The Independent Communications Authority of South Africa (ICASA) said last month that it was halving the fees mobile companies can charge rival players to use its networks to 20c per minute per call.
“MTN has exhausted all avenues of engagement with the regulator on this matter and is left with no alternative but to pursue its legal options,” said Zunaid Bulbulia, head of MTN’s South African unit.
ICASA said that the cuts are designed to reduce mobile termination rates and increase competition in the country, but bigger players – such as MTN and Vodacom – who have invested heavily in their networks, claim that it will hurt their businesses.
The changes are set to be effective from March 1 this year, and last week, Vodacom also announced its intention to challenge the proposed cuts, citing potential losses of up to $90 million in 2014.
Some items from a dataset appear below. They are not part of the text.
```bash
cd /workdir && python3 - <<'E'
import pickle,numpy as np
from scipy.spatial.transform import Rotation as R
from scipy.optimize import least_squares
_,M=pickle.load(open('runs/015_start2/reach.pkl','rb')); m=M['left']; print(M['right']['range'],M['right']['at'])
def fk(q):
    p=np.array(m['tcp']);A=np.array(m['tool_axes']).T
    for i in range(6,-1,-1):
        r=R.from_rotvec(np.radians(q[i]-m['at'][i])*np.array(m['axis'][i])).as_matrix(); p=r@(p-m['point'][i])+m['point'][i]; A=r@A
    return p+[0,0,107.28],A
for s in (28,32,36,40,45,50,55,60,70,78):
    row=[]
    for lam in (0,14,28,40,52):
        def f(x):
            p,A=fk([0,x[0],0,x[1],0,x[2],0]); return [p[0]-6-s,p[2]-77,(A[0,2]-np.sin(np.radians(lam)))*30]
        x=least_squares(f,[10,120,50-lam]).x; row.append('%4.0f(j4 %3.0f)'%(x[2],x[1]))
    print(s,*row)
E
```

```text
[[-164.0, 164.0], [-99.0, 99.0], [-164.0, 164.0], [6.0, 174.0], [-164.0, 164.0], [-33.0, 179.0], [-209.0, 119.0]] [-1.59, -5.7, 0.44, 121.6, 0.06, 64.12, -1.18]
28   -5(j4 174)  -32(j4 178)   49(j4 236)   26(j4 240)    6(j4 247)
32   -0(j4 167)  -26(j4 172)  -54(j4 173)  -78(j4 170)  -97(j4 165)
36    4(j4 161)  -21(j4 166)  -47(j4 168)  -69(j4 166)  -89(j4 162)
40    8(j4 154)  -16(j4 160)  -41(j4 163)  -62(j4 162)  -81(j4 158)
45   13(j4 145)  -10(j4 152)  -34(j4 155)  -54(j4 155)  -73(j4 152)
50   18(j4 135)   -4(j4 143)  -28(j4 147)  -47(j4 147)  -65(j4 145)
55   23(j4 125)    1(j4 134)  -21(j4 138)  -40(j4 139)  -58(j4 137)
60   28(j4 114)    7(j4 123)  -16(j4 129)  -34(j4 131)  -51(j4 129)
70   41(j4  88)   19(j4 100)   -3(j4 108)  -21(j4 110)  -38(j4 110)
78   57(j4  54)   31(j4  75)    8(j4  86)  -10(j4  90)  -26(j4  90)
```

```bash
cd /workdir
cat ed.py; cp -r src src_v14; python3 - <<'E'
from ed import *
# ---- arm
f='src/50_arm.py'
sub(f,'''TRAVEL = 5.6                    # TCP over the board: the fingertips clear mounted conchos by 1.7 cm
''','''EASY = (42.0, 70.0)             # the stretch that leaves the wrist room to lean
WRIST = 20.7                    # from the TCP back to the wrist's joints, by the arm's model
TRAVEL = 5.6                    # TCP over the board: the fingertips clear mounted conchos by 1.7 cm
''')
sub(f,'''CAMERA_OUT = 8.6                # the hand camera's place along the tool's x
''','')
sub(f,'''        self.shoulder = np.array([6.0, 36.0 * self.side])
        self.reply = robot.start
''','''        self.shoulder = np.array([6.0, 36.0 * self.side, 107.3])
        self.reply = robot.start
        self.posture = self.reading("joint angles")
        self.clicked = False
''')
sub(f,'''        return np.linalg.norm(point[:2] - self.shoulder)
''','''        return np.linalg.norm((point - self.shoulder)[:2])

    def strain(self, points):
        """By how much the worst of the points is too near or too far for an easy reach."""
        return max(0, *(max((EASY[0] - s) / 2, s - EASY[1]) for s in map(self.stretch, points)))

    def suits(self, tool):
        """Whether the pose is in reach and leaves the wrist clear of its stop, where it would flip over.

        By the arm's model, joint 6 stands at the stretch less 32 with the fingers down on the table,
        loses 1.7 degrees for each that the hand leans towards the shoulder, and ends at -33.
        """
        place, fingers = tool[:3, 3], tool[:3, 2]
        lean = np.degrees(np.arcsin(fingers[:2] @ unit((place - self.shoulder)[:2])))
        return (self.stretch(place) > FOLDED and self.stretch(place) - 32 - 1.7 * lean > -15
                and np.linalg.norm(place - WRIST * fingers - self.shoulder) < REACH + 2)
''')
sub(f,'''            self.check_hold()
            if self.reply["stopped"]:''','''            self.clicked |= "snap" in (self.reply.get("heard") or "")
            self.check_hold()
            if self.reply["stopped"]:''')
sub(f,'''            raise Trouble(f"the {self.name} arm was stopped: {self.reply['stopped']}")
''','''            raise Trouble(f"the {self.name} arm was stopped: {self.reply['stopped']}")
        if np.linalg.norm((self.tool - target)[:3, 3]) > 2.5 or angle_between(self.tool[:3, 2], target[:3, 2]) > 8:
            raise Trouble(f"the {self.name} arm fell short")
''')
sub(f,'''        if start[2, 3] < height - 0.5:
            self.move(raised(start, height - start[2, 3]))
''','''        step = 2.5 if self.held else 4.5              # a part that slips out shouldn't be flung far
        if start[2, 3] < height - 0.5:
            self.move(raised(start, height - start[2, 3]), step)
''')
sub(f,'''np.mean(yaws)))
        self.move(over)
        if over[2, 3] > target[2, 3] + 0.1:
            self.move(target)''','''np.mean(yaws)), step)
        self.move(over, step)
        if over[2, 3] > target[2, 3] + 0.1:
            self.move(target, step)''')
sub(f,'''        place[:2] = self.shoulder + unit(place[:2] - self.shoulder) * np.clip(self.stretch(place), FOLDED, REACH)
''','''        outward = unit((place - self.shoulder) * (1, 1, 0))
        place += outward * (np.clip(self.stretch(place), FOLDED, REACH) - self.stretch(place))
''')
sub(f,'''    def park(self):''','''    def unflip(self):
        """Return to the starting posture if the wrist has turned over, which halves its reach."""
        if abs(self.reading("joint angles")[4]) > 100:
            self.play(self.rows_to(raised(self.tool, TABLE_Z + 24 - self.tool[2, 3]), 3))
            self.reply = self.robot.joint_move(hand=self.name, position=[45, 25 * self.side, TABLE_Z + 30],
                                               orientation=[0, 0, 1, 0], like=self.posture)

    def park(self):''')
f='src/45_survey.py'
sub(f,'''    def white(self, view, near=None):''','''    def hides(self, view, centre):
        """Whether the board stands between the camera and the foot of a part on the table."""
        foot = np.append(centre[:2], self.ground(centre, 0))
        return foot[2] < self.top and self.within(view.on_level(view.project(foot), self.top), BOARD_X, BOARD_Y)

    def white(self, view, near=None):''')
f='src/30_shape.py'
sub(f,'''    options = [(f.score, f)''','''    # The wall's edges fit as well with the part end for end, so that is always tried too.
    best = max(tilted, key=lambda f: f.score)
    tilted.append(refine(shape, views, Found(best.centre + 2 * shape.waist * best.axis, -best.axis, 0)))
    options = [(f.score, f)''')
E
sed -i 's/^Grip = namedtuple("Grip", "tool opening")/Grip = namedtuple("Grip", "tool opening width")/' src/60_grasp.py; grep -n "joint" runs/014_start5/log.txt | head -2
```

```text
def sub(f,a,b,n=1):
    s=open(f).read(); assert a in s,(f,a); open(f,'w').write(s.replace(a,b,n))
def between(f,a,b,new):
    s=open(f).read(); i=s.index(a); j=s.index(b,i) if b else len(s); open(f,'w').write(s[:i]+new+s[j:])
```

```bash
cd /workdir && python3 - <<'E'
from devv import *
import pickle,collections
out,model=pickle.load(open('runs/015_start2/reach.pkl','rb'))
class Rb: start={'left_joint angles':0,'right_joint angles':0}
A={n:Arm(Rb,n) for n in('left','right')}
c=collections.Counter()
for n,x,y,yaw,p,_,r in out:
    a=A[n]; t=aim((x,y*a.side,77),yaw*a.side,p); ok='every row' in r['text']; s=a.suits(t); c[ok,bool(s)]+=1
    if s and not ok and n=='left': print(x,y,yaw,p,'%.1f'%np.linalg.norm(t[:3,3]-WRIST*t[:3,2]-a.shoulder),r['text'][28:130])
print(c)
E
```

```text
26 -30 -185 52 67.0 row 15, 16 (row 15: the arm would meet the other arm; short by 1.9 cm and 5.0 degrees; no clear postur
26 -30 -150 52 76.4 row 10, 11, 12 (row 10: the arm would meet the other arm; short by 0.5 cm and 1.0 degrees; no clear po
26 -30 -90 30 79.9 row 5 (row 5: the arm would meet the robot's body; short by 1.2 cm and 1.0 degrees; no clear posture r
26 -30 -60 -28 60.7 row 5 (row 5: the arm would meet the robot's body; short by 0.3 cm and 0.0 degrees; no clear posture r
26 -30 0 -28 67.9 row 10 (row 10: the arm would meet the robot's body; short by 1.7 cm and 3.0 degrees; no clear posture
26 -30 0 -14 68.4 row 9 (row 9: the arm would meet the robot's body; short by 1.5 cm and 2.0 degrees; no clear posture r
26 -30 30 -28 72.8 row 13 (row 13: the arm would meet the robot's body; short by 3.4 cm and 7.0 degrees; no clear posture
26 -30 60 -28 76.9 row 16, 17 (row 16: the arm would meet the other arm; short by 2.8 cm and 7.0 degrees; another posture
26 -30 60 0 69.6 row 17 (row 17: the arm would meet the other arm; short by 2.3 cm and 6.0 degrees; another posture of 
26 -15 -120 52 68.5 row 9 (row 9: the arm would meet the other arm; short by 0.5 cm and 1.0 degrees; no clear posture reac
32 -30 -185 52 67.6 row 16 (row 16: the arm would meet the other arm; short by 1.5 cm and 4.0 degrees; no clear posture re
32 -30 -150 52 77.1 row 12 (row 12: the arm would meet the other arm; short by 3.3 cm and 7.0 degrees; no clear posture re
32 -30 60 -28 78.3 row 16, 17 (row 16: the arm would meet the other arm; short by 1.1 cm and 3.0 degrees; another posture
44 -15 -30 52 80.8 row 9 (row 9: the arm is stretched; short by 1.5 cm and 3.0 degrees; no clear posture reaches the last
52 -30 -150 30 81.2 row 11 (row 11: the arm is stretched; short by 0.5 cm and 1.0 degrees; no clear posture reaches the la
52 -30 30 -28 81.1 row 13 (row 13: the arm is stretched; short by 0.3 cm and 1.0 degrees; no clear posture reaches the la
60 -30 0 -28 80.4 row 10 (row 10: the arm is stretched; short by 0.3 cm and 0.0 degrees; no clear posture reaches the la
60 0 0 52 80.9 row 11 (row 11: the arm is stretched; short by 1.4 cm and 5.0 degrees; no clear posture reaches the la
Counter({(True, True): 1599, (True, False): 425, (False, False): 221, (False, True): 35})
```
Vodacom has also claimed that the regulator did not follow due processes in order to reach its decision. This has been denied by Nomyuyiso Batyi, a councillor at ICASA.
“We are confident in the procedure that we followed – since 2007 we followed the same procedure,” Batyi said.
“We don’t know why there is a problem at this point.”
ICASA claims that the cuts are necessary in order to increase international investment.
“The high cost of communication has deterred foreign investment and local domestic investment, and our view is that these rates provide for greater competition,” said communications minister Yunis Carrim.